I'm using a reactive form to get user input. Not satisfied with the EmailValidator
I'm using a pattern.
emailRegEx = '^[a-z0-9._%+-]+@[a-z0-9.-]+\.[a-z]{2,4}$';
this.email = new FormControl('', [Validators.required, Validators.pattern(emailRegEx)]);
And the HTML:
<input type="email" formControlName="email" [ngClass]="contactForm.get('email').errors && (contactForm.get('email').dirty || isButtonClicked) ? 'contact-input input-error' : 'contact-input'">
But here's the thing, for some reason the regex is accepting 4 chars after the @
, without a period.
name@d
--> errorname@doma
--> no errorname@domain.
--> error[email protected]
--> no error
I checked this regex in multiple online regex testers, and they all only accept the last example above, none of them accept the second one.
EDIT:
The regular expression is fine and works well, the problem is that somehow the pattern validator isn't parsing the regex correctly, or something.
Email Validations are implemented in Reactive forms using in-built Angular directives.
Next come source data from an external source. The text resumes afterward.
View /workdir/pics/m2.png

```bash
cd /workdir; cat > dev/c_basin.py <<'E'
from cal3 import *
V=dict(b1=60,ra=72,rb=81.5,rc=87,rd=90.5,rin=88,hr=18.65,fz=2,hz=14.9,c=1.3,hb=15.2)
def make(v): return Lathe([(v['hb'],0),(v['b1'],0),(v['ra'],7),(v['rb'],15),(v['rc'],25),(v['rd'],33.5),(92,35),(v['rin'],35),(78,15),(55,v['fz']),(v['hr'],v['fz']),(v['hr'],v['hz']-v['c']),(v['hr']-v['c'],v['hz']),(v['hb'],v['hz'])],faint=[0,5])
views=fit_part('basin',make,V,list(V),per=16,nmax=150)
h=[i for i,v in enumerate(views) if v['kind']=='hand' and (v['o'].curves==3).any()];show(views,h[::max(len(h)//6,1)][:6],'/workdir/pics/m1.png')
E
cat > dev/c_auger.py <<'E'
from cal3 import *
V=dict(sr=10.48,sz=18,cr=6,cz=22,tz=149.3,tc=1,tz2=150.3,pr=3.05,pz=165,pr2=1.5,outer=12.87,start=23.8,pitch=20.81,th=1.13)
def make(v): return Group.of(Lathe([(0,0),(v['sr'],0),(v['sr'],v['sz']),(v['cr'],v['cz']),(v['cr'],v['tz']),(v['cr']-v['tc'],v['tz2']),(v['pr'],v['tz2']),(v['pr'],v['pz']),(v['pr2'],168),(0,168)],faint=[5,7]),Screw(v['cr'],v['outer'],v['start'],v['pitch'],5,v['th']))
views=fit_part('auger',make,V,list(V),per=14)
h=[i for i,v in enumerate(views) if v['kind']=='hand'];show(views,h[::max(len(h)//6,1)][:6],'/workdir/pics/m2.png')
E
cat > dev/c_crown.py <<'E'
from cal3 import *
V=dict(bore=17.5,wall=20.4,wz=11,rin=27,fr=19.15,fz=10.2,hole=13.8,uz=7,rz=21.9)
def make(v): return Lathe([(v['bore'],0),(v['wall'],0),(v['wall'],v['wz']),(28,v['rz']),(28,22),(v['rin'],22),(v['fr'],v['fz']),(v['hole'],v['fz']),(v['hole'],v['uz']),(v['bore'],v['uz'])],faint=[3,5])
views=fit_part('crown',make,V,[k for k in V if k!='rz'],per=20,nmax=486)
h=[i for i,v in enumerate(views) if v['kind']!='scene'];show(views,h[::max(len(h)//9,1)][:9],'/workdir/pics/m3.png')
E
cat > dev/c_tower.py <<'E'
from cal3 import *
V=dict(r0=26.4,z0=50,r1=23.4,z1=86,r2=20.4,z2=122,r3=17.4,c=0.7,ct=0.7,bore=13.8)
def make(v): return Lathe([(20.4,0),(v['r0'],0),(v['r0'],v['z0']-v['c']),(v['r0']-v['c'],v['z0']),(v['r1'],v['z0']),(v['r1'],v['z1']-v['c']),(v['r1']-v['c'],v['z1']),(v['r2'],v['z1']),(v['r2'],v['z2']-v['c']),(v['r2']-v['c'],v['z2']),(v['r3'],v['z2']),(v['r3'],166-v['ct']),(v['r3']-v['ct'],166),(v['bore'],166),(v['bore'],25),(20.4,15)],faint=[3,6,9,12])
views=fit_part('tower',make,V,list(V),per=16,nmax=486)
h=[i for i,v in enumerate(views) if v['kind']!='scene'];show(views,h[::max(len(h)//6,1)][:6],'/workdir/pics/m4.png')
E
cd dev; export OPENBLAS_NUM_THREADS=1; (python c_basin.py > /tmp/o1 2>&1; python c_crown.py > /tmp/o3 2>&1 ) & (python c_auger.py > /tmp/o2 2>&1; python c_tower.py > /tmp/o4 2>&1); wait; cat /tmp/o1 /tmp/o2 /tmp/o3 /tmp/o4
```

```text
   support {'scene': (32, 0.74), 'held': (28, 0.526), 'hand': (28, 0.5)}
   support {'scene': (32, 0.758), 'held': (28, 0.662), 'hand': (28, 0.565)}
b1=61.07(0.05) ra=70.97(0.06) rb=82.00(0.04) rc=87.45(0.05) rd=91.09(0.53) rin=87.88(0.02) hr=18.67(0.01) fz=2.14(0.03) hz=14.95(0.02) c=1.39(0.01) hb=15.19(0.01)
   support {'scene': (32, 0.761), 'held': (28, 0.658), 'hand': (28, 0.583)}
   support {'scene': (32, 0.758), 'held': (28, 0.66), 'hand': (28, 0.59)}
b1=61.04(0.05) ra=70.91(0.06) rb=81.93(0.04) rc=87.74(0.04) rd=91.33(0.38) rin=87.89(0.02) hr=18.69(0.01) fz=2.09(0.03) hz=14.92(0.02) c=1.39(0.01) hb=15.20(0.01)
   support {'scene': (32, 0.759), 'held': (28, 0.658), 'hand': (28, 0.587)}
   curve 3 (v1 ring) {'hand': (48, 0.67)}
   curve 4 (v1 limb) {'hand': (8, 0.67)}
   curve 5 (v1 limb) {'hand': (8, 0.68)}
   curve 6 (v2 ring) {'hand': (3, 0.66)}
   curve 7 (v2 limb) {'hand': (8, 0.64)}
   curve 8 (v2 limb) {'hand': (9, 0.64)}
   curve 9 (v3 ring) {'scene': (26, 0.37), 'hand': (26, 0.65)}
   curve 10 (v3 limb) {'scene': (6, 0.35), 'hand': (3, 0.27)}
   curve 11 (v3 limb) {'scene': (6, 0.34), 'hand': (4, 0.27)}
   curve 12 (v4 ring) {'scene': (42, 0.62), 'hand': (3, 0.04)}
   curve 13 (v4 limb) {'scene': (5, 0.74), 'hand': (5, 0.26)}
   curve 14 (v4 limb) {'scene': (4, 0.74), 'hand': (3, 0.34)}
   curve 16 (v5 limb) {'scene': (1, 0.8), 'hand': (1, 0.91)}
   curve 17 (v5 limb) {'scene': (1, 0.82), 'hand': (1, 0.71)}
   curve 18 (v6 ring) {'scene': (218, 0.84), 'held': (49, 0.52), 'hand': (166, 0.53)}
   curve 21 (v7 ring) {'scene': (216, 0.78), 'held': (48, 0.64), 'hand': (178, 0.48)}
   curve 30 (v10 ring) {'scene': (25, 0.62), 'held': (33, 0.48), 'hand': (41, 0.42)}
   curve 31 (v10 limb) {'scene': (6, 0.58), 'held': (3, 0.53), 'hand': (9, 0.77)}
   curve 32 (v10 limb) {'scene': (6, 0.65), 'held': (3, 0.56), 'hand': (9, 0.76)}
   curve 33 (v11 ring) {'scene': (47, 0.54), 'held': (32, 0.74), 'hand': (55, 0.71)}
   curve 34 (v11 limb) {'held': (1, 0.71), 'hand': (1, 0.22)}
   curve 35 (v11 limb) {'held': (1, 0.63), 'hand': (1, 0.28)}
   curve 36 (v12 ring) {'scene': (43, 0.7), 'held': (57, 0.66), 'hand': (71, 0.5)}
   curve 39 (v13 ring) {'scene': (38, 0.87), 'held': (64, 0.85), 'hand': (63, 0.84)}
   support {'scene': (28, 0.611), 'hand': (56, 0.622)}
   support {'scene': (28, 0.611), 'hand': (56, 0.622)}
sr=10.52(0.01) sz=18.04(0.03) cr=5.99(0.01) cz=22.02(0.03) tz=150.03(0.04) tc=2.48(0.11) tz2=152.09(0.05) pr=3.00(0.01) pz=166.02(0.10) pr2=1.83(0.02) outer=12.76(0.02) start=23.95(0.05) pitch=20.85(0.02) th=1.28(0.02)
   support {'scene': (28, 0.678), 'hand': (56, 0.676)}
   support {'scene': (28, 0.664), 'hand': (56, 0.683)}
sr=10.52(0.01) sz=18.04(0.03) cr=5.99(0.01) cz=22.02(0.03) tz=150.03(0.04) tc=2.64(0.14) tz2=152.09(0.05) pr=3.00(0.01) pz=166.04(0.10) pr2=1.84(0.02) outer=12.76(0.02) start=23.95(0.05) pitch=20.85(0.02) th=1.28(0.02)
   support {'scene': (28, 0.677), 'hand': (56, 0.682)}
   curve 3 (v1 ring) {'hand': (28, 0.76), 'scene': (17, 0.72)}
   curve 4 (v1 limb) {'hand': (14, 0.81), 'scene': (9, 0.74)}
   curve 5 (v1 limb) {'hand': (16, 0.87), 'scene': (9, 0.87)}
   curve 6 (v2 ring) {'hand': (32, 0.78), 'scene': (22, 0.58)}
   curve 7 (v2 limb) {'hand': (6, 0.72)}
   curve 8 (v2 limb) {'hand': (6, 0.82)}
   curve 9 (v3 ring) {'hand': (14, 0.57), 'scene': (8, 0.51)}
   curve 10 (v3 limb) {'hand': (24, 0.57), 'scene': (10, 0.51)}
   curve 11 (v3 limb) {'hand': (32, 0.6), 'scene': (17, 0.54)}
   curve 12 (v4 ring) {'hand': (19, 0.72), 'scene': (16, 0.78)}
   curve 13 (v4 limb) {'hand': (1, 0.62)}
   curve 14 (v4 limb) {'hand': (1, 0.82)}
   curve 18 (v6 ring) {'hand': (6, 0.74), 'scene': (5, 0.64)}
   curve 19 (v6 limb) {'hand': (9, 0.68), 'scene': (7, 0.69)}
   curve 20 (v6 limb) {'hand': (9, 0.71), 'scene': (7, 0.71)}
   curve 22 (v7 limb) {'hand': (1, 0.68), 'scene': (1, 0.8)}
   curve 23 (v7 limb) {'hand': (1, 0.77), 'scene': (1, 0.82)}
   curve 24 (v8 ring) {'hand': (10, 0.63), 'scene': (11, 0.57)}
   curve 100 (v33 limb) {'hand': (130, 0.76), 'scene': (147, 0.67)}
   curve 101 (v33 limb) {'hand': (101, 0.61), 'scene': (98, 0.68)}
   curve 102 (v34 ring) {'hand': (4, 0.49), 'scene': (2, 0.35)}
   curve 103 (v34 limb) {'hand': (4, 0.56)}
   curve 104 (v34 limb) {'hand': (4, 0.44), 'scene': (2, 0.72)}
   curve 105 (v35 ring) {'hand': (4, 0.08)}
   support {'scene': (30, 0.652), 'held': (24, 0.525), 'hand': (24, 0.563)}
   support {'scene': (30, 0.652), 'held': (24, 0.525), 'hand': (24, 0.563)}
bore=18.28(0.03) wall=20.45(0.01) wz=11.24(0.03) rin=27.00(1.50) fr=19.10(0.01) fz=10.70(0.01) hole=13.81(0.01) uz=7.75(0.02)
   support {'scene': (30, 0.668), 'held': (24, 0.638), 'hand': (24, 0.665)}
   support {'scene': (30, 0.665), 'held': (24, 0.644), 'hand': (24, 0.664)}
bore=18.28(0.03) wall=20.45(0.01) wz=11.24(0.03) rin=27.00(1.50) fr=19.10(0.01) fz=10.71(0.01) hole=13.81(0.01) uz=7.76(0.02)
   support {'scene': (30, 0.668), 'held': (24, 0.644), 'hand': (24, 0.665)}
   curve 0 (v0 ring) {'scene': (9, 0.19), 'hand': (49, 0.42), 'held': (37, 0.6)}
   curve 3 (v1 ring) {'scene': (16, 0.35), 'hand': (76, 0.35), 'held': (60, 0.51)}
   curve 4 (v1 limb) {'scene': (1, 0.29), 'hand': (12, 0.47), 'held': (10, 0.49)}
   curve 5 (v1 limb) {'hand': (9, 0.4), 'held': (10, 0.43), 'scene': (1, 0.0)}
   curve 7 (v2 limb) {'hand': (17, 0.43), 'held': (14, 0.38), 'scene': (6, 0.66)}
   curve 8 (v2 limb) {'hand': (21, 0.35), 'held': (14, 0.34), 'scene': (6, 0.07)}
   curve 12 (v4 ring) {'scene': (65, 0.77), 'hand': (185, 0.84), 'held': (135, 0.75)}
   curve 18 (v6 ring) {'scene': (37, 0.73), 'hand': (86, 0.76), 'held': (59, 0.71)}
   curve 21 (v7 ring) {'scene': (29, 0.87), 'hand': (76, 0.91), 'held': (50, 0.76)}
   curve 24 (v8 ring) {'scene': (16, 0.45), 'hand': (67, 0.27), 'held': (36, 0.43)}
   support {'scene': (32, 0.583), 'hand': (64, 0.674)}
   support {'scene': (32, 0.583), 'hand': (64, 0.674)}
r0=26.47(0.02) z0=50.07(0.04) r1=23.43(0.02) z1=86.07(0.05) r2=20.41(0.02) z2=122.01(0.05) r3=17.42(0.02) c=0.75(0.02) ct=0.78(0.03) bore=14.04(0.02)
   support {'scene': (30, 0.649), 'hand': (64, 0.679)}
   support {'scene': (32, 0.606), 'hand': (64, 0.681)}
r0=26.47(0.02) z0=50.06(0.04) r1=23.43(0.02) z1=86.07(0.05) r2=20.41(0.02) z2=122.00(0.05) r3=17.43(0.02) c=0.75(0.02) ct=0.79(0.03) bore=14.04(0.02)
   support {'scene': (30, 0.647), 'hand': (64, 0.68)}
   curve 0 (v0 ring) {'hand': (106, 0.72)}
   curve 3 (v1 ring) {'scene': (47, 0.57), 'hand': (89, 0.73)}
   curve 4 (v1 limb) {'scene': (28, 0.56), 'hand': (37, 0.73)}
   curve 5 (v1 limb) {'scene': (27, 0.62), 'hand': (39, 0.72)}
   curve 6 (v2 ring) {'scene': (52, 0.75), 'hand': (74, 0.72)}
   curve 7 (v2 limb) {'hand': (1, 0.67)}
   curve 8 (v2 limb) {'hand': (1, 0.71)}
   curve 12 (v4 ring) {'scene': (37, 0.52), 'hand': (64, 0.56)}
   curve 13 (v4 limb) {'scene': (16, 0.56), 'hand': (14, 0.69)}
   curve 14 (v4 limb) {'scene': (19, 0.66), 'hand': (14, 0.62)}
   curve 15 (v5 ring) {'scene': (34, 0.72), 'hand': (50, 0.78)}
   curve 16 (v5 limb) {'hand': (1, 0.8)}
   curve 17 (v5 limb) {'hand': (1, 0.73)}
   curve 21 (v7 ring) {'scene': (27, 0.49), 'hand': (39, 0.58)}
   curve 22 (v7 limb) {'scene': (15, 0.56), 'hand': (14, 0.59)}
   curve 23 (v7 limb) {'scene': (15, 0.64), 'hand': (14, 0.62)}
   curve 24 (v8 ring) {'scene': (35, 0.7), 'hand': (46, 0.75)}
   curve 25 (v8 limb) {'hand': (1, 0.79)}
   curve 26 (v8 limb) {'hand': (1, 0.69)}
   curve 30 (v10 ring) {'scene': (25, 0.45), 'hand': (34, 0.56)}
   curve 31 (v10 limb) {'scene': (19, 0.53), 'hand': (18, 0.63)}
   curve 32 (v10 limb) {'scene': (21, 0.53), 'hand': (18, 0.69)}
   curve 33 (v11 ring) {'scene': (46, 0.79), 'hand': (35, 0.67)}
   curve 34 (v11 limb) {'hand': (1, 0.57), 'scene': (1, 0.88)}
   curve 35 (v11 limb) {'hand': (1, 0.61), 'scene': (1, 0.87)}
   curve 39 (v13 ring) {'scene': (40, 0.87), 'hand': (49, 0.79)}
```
For Angular applications to use reactive forms, In app.module.ts, first import the FormsModule and ReactiveFormsModule modules. Let’s create a new component reactive-email-validation using the ng g component command.
To validate emails created using the reactive forms approach, we’ll follow these three steps: 1. Apply validation rules To access Angular’s built-in email validators, we need to use the Validators class. The validator function can process the value of a FormControl and determine whether the validation criteria has passed or not.
To create and validate form import FormGroup, FormBuilder and Validators modules from “@angular/forms” package. Insert FormBuilder in the constructor, also evoke the form object using FormGroup class. Inside the ngOnInit lifecycle hook, declare the form inside the group method.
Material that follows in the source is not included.